Diagnostics & Imaging Week Contributing Writer

LONDON – The research charity the Wellcome Trust is putting £8.5 million ($12.4 million) into a UK/U.S. program to carry out a systematic survey of how different cancer genes respond to 400 existing and novel chemotherapies.

The end result will be a catalogue of the best treatment, or combination of treatments, based on the specific genetic alterations seen in each cancer. The five-year project will underpin the development of personalized cancer treatments. It will be carried out at the Wellcome's genome sequencing centre, the Sanger Institute, in Cambridge and the Massachusetts General Hospital Cancer Center in Boston.

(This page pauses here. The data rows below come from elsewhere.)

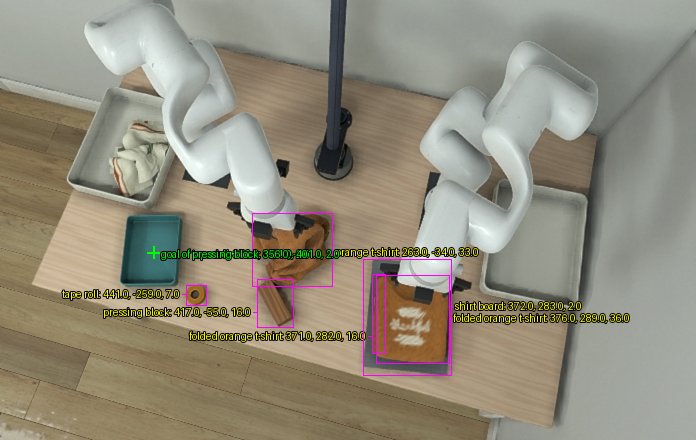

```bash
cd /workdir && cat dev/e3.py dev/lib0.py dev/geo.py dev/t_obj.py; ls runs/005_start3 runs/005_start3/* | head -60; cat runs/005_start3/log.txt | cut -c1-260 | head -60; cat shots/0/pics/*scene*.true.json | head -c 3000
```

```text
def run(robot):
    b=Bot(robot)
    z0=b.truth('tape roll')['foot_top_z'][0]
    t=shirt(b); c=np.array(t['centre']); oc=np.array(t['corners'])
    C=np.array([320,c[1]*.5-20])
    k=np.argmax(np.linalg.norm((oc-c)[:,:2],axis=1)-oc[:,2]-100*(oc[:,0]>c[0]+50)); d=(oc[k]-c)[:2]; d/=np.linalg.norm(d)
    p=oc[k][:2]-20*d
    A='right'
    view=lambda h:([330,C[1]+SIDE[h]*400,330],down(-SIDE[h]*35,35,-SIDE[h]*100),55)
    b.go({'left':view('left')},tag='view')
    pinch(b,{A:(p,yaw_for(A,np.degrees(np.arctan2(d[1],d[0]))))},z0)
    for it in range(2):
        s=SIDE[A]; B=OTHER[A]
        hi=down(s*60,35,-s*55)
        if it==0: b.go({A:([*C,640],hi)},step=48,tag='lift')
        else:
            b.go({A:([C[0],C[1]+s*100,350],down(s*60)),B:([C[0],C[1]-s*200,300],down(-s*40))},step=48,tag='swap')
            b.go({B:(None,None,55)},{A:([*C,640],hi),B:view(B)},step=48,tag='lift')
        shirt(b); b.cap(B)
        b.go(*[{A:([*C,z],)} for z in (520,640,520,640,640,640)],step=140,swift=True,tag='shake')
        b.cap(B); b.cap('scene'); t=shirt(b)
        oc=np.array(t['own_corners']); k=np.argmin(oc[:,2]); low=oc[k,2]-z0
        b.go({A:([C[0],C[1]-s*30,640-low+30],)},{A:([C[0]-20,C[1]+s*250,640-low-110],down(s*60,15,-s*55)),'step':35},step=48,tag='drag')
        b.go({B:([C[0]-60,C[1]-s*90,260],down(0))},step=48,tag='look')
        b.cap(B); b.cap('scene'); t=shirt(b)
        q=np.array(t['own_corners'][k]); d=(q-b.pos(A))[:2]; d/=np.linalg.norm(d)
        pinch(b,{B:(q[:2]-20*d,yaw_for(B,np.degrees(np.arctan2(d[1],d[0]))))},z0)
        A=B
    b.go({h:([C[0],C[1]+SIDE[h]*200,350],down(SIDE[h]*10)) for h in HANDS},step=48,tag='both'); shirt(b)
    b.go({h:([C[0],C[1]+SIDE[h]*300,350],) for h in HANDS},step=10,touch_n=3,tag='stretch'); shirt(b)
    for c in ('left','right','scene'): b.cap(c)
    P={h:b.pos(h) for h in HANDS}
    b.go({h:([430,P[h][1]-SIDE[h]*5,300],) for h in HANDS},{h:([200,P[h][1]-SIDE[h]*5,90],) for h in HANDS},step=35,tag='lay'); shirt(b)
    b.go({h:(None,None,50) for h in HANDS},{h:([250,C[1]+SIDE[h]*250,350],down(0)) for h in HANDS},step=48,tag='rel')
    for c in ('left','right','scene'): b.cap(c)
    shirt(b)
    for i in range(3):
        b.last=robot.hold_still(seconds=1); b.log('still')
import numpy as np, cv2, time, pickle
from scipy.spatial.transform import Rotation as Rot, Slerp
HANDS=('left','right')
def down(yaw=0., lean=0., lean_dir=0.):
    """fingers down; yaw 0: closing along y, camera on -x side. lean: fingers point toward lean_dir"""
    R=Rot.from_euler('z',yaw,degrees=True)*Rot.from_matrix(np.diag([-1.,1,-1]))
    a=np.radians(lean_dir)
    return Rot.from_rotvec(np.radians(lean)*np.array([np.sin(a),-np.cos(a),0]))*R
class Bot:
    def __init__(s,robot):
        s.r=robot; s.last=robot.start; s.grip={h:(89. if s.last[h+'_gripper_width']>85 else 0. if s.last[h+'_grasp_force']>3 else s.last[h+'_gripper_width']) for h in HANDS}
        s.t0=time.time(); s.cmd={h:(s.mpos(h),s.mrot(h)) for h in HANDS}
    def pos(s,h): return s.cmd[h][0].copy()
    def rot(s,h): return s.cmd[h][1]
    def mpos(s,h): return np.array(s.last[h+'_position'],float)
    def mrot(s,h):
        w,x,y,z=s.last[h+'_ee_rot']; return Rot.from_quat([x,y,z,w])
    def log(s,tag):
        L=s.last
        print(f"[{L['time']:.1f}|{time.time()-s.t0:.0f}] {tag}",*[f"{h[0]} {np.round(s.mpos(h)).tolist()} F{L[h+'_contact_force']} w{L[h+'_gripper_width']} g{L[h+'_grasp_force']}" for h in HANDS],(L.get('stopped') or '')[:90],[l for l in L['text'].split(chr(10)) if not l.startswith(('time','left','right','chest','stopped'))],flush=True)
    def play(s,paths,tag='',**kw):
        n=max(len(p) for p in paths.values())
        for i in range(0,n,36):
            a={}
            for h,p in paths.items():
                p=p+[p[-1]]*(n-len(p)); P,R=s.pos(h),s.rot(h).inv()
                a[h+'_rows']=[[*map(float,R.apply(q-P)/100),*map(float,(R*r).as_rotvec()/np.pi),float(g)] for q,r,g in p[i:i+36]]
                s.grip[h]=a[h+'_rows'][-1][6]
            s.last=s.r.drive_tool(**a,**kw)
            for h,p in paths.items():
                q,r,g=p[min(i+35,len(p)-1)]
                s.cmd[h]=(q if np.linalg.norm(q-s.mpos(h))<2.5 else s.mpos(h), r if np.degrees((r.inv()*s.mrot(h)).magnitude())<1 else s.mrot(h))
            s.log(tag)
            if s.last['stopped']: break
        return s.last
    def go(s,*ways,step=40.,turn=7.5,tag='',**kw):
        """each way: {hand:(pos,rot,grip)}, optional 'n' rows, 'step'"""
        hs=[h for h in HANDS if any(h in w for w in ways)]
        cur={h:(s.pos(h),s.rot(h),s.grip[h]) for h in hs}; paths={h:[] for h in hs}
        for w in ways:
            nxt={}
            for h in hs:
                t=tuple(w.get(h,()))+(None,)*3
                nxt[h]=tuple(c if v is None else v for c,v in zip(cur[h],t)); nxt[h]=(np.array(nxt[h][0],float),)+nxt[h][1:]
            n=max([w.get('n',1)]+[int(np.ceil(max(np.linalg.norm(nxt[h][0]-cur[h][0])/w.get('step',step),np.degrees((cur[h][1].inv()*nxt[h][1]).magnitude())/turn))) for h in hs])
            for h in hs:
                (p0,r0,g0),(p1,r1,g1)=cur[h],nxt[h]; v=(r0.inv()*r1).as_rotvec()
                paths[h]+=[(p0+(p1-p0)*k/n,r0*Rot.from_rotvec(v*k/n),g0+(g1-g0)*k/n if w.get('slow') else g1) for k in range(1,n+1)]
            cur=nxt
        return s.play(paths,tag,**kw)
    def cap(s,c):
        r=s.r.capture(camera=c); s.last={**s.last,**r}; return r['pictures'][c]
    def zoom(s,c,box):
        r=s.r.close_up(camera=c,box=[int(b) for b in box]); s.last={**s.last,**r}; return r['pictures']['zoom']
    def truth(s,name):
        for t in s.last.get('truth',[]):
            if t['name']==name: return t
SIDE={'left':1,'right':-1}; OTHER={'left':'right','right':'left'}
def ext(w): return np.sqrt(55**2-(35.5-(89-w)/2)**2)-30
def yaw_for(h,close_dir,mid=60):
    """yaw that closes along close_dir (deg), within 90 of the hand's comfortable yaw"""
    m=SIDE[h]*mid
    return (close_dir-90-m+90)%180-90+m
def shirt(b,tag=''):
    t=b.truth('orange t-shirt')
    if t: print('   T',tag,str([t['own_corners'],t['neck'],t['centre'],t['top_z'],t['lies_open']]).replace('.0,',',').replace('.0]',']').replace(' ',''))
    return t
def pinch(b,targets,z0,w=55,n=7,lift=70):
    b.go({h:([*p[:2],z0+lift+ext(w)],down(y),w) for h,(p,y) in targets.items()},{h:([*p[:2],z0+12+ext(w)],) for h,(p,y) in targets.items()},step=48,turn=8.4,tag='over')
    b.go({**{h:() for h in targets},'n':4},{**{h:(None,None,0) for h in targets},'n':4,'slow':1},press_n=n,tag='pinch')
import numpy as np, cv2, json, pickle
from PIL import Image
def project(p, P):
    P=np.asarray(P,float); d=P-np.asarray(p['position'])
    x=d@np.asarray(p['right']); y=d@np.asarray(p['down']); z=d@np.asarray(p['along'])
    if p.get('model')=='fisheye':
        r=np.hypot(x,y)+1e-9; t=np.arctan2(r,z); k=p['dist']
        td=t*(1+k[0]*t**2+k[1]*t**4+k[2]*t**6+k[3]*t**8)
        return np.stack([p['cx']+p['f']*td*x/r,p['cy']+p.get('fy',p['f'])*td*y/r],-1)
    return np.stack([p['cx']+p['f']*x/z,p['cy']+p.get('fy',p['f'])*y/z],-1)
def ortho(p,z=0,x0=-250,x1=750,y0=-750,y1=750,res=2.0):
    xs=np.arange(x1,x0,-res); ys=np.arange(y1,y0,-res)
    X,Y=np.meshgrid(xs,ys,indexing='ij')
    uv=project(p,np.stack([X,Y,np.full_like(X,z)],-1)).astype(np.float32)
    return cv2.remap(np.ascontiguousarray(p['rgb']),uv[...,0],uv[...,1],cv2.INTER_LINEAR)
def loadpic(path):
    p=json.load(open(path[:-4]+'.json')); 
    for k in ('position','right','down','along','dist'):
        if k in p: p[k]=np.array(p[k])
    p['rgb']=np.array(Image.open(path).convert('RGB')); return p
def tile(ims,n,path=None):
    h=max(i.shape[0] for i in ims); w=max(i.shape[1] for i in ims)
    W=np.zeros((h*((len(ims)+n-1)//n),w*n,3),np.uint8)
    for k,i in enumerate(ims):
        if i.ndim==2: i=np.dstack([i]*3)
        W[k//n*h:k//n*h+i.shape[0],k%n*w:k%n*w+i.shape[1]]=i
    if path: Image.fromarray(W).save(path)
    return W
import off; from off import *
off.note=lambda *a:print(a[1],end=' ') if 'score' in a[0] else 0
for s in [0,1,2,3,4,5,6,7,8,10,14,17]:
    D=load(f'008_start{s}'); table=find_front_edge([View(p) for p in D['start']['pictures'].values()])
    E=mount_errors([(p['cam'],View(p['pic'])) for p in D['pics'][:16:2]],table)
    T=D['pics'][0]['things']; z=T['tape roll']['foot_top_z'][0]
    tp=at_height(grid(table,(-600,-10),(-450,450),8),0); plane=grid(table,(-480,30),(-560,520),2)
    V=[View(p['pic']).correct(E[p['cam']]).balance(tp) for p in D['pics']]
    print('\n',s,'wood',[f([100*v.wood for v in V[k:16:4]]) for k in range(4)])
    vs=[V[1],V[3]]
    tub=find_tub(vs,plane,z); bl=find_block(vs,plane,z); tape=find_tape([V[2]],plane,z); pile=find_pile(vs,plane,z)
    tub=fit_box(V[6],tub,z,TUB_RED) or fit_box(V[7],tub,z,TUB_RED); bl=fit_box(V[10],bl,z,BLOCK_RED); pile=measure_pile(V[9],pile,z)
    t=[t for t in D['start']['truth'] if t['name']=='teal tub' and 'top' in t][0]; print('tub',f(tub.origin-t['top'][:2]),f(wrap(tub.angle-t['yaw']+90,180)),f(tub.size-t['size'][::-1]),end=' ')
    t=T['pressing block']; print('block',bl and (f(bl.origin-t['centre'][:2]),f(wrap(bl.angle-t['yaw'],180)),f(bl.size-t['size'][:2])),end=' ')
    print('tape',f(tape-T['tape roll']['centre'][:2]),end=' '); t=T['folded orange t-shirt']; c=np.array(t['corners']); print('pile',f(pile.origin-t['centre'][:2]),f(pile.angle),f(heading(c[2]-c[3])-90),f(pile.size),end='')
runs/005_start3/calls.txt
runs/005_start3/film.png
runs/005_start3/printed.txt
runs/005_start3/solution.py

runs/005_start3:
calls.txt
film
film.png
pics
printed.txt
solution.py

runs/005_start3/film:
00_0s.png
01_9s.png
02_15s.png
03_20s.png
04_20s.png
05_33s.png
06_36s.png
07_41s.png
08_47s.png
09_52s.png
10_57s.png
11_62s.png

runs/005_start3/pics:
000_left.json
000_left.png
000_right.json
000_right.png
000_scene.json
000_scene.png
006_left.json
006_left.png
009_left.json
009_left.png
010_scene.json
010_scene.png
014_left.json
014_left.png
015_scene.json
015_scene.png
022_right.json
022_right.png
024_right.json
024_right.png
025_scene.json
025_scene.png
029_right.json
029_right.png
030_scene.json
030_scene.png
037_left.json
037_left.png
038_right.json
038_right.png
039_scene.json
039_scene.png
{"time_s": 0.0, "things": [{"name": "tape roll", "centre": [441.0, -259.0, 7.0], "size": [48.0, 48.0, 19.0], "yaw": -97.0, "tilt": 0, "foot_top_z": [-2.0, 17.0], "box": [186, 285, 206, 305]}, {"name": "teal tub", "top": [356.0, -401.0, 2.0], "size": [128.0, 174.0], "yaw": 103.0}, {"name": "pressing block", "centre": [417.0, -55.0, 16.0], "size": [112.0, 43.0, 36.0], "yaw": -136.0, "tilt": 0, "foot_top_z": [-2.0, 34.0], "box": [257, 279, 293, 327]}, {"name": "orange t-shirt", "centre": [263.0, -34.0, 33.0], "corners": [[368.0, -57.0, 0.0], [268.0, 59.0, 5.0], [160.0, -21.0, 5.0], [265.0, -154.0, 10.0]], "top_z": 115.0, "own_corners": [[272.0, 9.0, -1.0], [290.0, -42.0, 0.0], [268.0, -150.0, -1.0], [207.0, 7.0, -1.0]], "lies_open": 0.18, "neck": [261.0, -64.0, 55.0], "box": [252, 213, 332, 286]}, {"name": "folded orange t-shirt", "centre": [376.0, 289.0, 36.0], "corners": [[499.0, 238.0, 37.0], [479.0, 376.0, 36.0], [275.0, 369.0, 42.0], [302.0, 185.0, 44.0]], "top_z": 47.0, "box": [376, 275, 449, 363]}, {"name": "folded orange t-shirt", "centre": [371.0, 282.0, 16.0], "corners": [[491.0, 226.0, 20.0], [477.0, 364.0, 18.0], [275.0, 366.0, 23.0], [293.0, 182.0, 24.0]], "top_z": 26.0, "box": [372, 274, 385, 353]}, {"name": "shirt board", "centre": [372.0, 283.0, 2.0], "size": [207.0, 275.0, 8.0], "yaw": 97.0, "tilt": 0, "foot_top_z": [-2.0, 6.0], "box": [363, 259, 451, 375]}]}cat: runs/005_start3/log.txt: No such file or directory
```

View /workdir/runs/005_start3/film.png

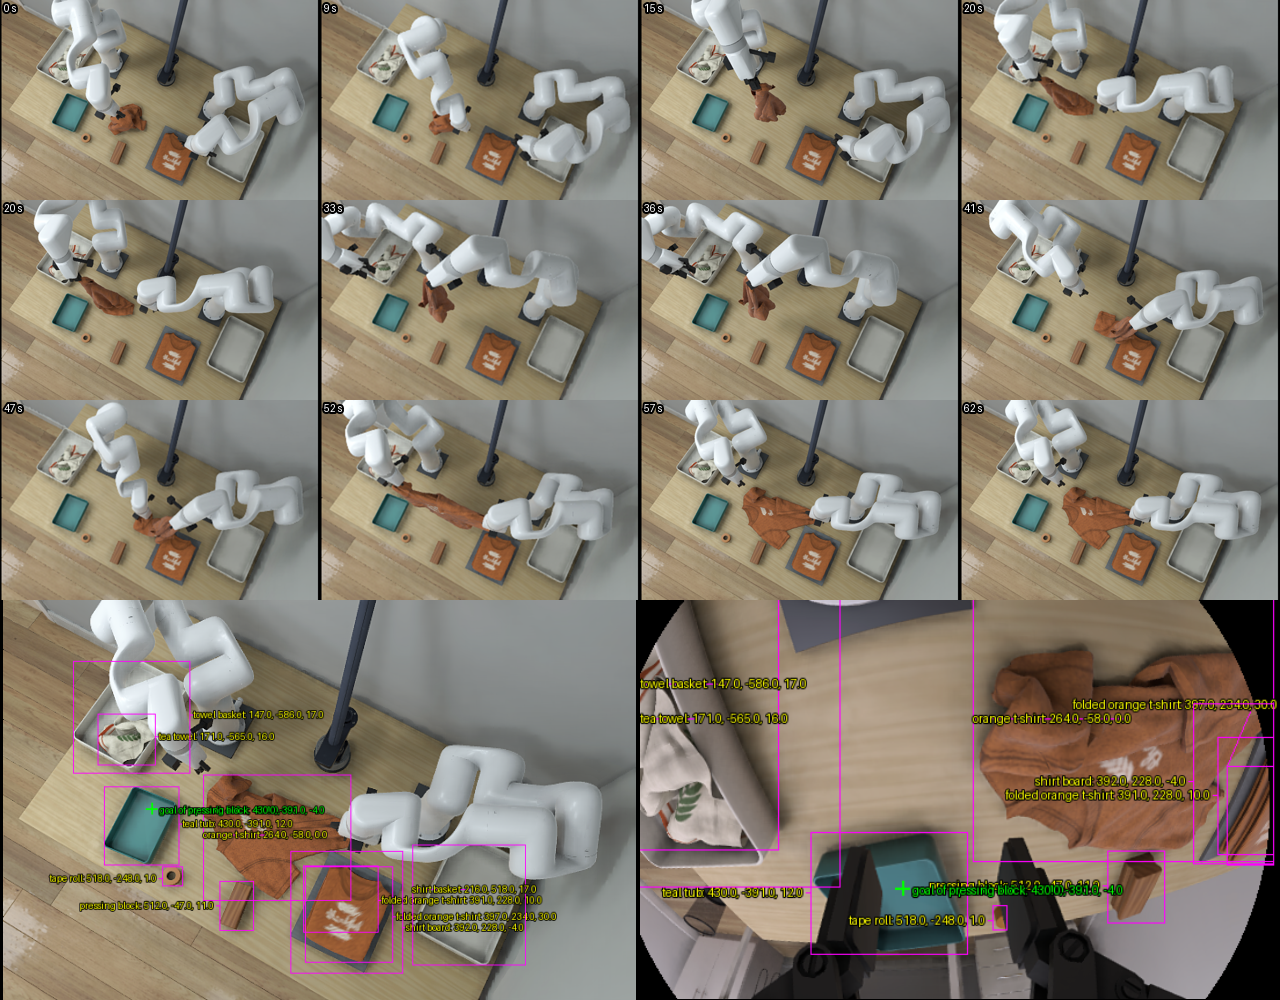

The researchers will test the sensitivity of 1,000 cancer cell samples to chemotherapy agents, and will then correlate the responses to genes known to be driving the growth of these tumors.

Mike Hatton, who will lead the project at the Sanger Institute, said, "Our emerging understanding of cancer mutations, allied to our ability to carry out large-scale research means we can develop screening techniques to find the most effective treatments."

The project shows how knowledge of the abnormal genomes of cancer cells can be used to explore and predict responses to chemotherapeutics. In particular it will build on the work of the International Cancer Genome Consortium, set up in April 2008 with the aim of identifying the mutations that cause the 50 commonest types of cancer.

Cancer changes the genomes of cells causing disruptions within normal biological pathways and leading to uncontrolled cell growth. Because these mutations are specific to a particular type or stage of cancer, systematic mapping could be used to identify new therapies, diagnostics and preventive strategies.

The outcome of this drug profiling effort will be a description of which mutations are predictive of the response to the 400 drugs in a broad spectrum of tumors. For drugs in development this will enable the selection of patients whose cancer cells have genotypes that indicate they will respond to treatment.

Ted Bianco, director of technology transfer at Wellcome, said the project is the first step towards tailored cancer therapy. "The ultimate target is to give doctors the tools to identify the best therapy for each patient according to the genetic characteristics of their particular tumor, rather than basing these decisions solely on where the tumor has developed."

Following its formation in April, in November the International Cancer Genome Consortium reported the commitments of 11 funding organizations in eight countries to analyze genomic changes in eight forms of cancer. Each project will involve specimens from approximately 500 patients and cost $20 million. It is expected the analysis of 50 cancer gemomes will generate datasets that are 25,000 times larger than the Human Genome Project. The data will be freely available.